E-Inkというのはマイクロカプセルの中に、ーにチャージした白色顔料と、+にチャージした黒色顔料、そしてシリコーンオイルを封入したものを電極に挟んだものです。
電極を+やーにするとそれに引きつけられた顔料によって、上から見ると黒く見えたり、白く見えたりします。
電場をかけることによって、顔料が分散媒の中を泳いでいくので、電気泳動法の表示素子と呼ばれます。

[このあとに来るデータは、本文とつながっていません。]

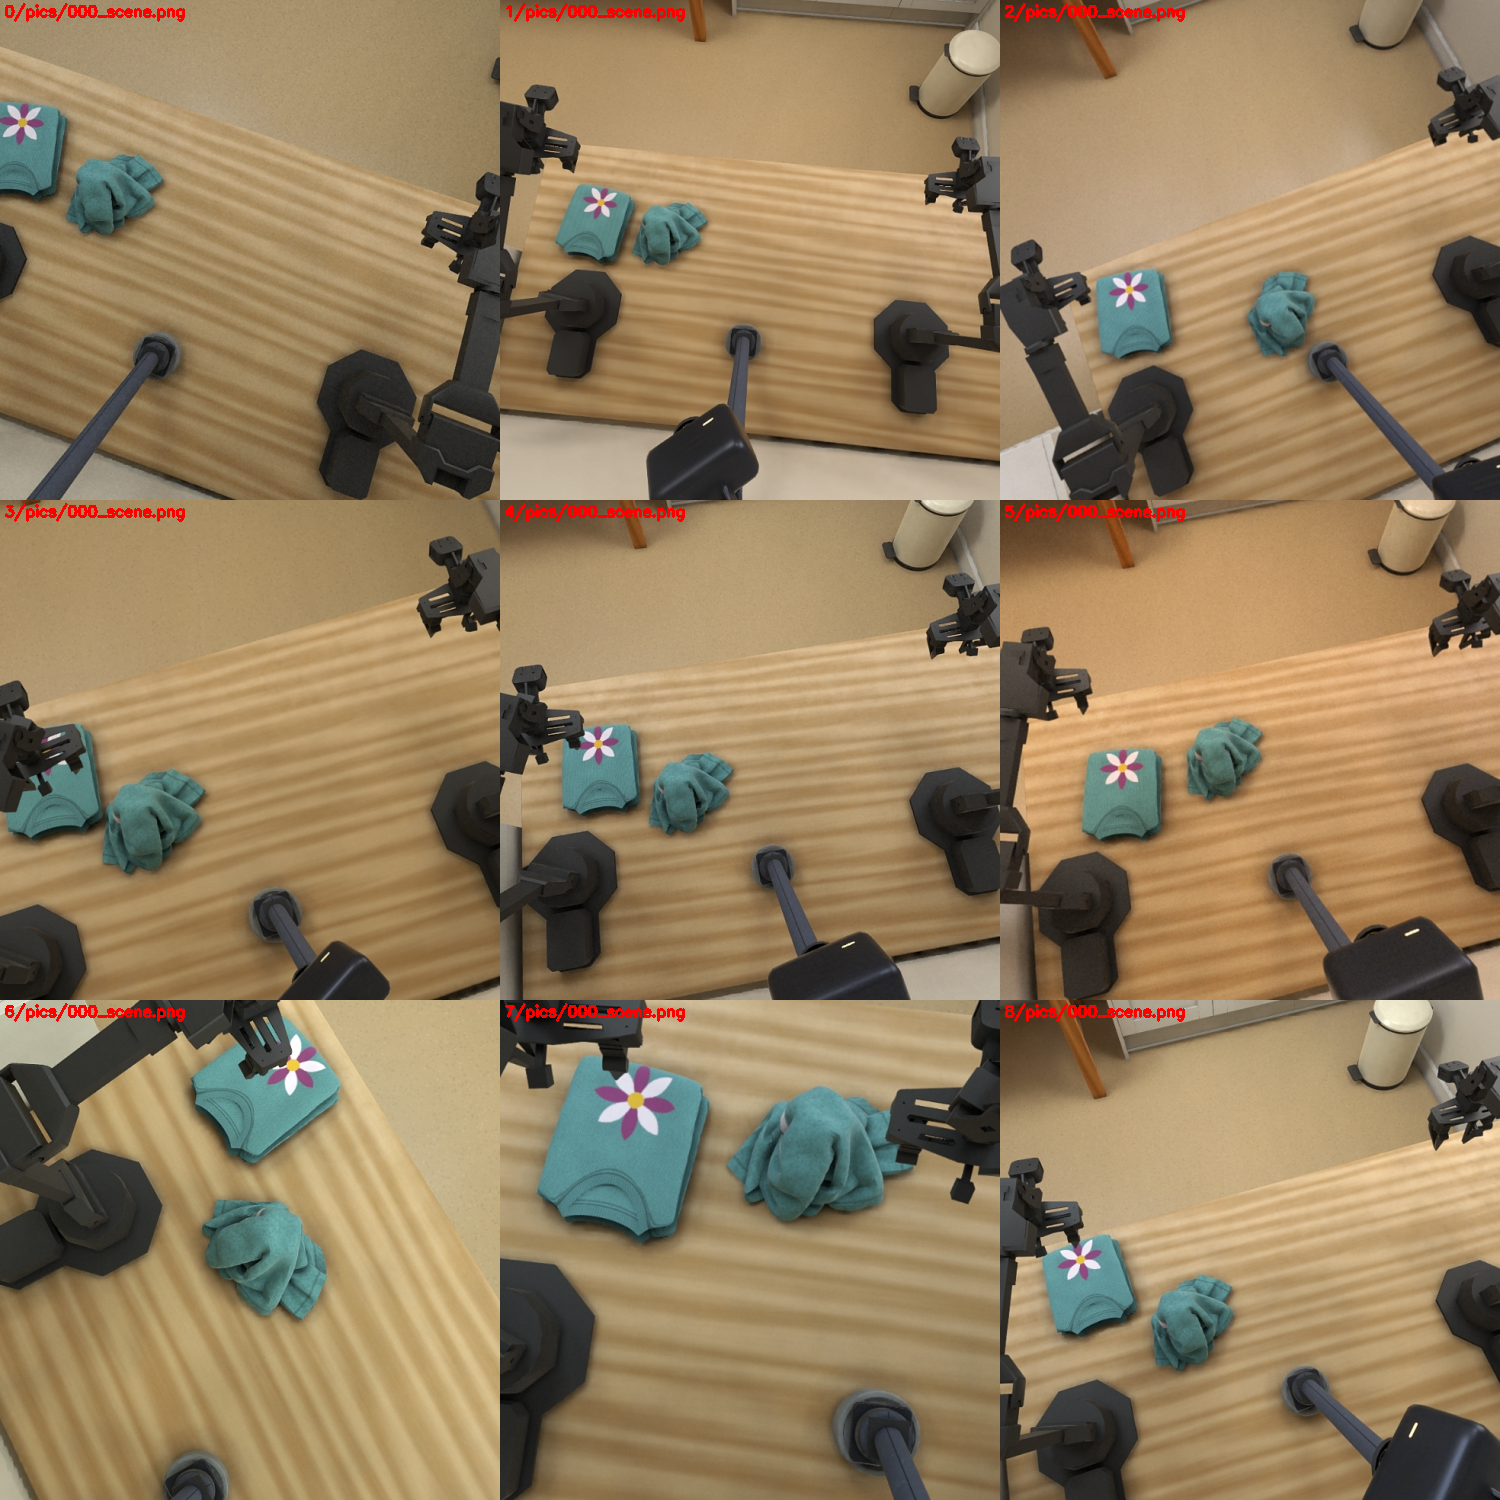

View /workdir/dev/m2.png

一度泳動させてしまえば、その後は電場は要らないので低消費電力、コントラストが高いので視認性が高いのが良い所です。しかし、泳動に時間がかかるので、高速描画には向かないのが悪い所です。
Sony、Amazon、楽天などが電子ブックのリーダーとして商品化しています。

この顔料の分散媒、シリコーンオイルについて考えてみましょう。

例によって特許を調べてみましょう。

特開2003-186062 TDK 電気泳動表示装置及びその製造方法
JP 2007-310396 ゼロックス、電気泳動ディスプレイ媒体

などがいいでしょう。TDKの特許ではシリコーンオイルは、信越化学製KF96-5 、ゼロックスの特許はDow CorningのDow-200 5cStを使っています。どちらも動粘度が5cStなのが面白いです。
それでは5cStのシリコーンオイルがどんな構造なのかというと構造は明かしていません。

それを検討してみましょう。

シリコーンオイルとはシロキサン結合による主骨格を持つ化合物の総称です。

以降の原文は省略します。